Tech trends transform insurance landscape
Tech-enabled machinery and data-driven systems bring new risk exposures, which require nuanced, tailored policies, says Western National Insurance
Technological development, though rapidly accelerated by the Covid-19 pandemic, has been changing the insurance landscape for some time already.
The agriculture sector is a prime example of an industry that has undergone significant transformation, driven by the development of new tech-enabled machinery and data-driven management systems, such as precision farming.
These tech trends, combined with the impact of inflationary forces, are changing the face of the SA insurance industry and the prevailing risk landscape, both locally and abroad.
Nowhere have the effects of digitalisation been felt more acutely than in the agricultural sector, where technological innovation has propelled a large degree of change over the past decade.
Artificial intelligence (AI) and automation are behind the emergence of precision farming — a method that employs several strategies and tools to optimise soil quality, crop yields, and increase overall productivity. These paradigm-shifting technologies have given rise to countless opportunities but, in doing so, have introduced new risks.
Jan-Hendrik Botha, head of underwriting at Western National Insurance, says that process automation and new farming techniques that harness the power of data are effective means to increase efficiency.

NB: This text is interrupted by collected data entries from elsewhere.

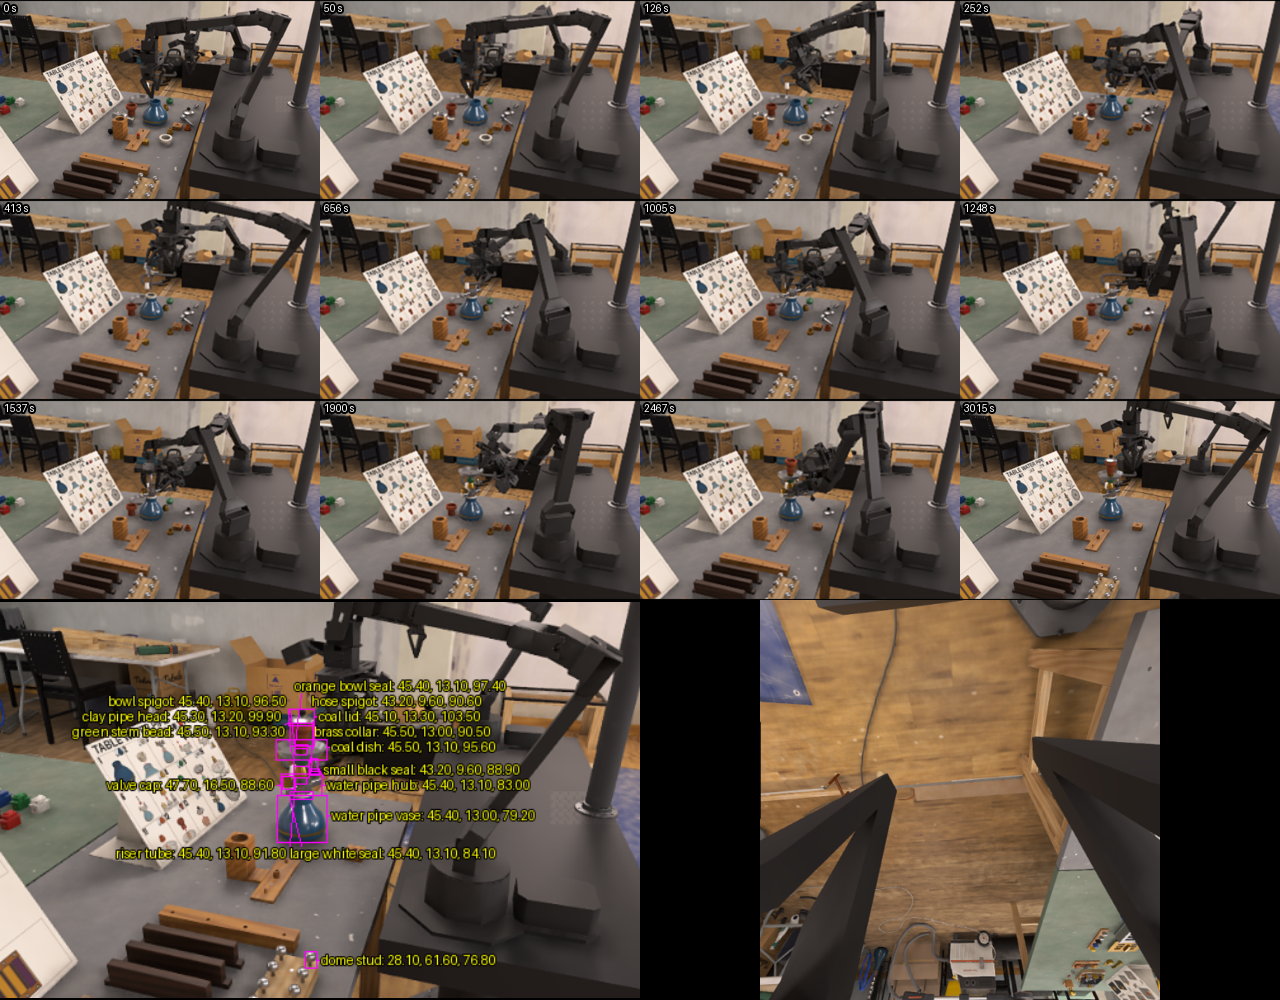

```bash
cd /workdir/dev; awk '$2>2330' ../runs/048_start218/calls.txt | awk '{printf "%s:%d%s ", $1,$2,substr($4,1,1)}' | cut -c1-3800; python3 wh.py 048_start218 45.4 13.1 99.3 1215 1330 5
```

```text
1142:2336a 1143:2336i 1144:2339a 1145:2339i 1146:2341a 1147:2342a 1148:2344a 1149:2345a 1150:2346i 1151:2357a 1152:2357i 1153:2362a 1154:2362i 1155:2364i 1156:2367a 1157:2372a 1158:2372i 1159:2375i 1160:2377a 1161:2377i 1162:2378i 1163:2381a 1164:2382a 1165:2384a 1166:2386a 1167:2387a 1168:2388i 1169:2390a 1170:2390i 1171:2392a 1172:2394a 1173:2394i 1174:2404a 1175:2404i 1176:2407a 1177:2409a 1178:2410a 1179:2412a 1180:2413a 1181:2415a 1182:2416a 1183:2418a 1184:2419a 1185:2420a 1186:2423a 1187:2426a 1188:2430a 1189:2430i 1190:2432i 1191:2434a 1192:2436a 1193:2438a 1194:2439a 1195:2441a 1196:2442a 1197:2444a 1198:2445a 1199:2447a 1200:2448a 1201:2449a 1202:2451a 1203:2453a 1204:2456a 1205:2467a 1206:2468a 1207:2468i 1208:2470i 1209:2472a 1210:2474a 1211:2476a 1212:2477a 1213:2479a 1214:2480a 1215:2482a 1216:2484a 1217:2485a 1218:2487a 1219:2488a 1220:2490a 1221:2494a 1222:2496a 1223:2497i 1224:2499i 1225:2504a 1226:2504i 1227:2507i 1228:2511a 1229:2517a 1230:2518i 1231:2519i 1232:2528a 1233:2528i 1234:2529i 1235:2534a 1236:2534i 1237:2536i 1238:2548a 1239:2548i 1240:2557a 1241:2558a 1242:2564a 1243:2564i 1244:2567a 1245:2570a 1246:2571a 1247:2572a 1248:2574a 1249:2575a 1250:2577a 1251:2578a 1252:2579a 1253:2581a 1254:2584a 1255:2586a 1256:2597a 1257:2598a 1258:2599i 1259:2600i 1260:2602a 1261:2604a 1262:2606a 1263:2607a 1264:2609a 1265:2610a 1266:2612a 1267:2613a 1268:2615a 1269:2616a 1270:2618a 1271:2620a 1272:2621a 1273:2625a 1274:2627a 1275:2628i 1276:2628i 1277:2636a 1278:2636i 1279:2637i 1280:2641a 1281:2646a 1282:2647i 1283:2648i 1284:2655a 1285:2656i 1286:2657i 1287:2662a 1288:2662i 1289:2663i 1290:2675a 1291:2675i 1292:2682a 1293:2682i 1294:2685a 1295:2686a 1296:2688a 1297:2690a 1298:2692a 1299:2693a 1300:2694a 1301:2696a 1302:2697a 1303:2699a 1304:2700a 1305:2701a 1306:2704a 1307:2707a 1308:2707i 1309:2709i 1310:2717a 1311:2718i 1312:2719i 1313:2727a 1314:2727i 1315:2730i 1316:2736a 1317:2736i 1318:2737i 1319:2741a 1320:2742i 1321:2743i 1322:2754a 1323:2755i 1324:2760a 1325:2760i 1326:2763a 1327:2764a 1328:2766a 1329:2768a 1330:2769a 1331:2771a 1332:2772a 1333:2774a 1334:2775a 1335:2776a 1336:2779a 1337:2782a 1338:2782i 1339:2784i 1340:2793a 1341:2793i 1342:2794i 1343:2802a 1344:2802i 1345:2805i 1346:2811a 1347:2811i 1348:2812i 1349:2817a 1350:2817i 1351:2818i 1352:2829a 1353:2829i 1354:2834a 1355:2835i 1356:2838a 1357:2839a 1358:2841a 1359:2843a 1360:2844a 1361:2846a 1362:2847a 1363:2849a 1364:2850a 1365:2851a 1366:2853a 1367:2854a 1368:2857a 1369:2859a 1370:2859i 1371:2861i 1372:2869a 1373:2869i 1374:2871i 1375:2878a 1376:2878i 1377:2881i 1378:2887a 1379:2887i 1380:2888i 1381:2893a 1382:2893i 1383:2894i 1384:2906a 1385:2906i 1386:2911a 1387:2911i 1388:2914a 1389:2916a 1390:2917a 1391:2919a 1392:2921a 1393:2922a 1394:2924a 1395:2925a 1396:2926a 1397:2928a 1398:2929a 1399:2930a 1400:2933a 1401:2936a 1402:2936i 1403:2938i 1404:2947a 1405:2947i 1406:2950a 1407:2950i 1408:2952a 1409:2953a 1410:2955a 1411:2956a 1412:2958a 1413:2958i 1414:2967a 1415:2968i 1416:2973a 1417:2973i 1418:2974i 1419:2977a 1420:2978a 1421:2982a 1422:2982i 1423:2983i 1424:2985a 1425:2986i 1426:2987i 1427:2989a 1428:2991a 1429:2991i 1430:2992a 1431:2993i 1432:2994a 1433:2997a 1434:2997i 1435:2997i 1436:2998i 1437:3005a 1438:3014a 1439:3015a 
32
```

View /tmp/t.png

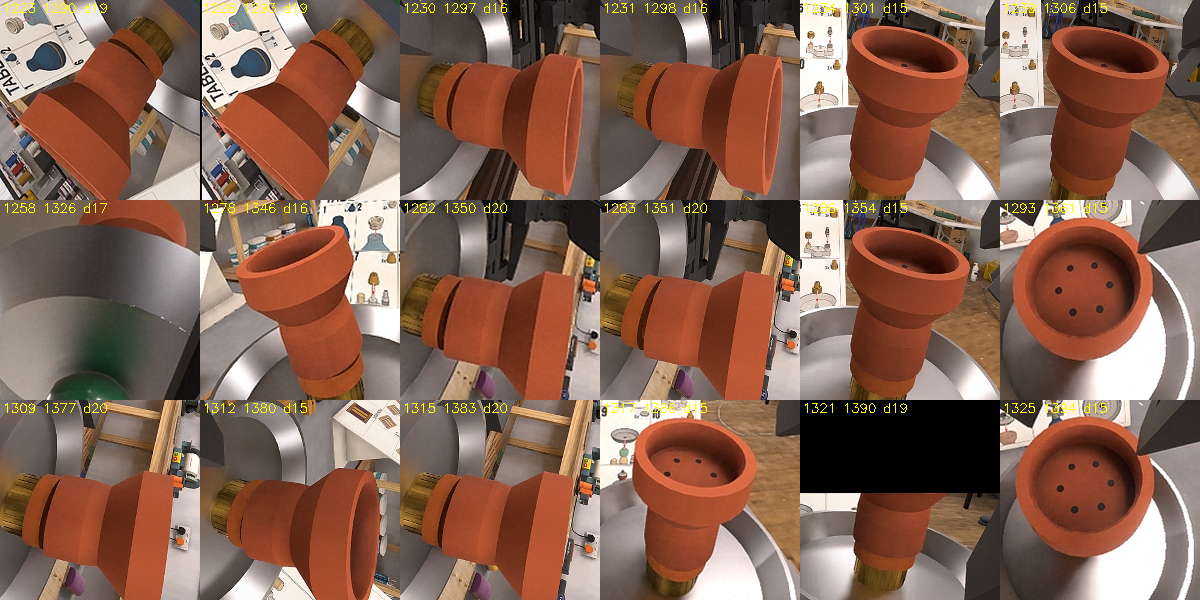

“But smart equipment and systems require sizeable capital outlay and introduce new risks and exposures that must be mitigated by insurance products that are tailored to this evolving landscape.”
Along with the en masse adoption of electric utility vehicles and the associated cost and risk implications, today’s agricultural implements rely on a complex network of electrical components.
For example, a diesel-fuelled harvester operates with an intricate electronic system that includes GPS navigation, computer systems and cameras. According to research, in one series of combine harvesters, the number of electronic controllers involved in the operation of the implement has increased fivefold within 15 years.
The cost of electronic and computer systems that power today’s harvesters has increased dramatically over the past few years, with the sum total of these components reaching over R1m.
In SA, where lack of capital has been a barrier to entry, adoption of these kinds of innovations has been relatively slow, but is steadily increasing.
These developments have led to the risk landscape in agriculture becoming more nuanced, to allow for specialist areas and types of risk.
Botha says that previously, insurance for an agricultural vehicle required a straightforward motor policy. “But with the advent of electronically powered machinery, policies have been adapted to require cover for a mix of motor and electronic equipment to cover new risk exposures. This additional cover has resulted in higher insurance premiums.”
He says rating structures have remained fairly consistent, or even decreased, due to the competitive nature of the industry. While the advanced technology being introduced into essential implements has boosted capabilities, these components are more susceptible to risks such as lightning strikes and fires.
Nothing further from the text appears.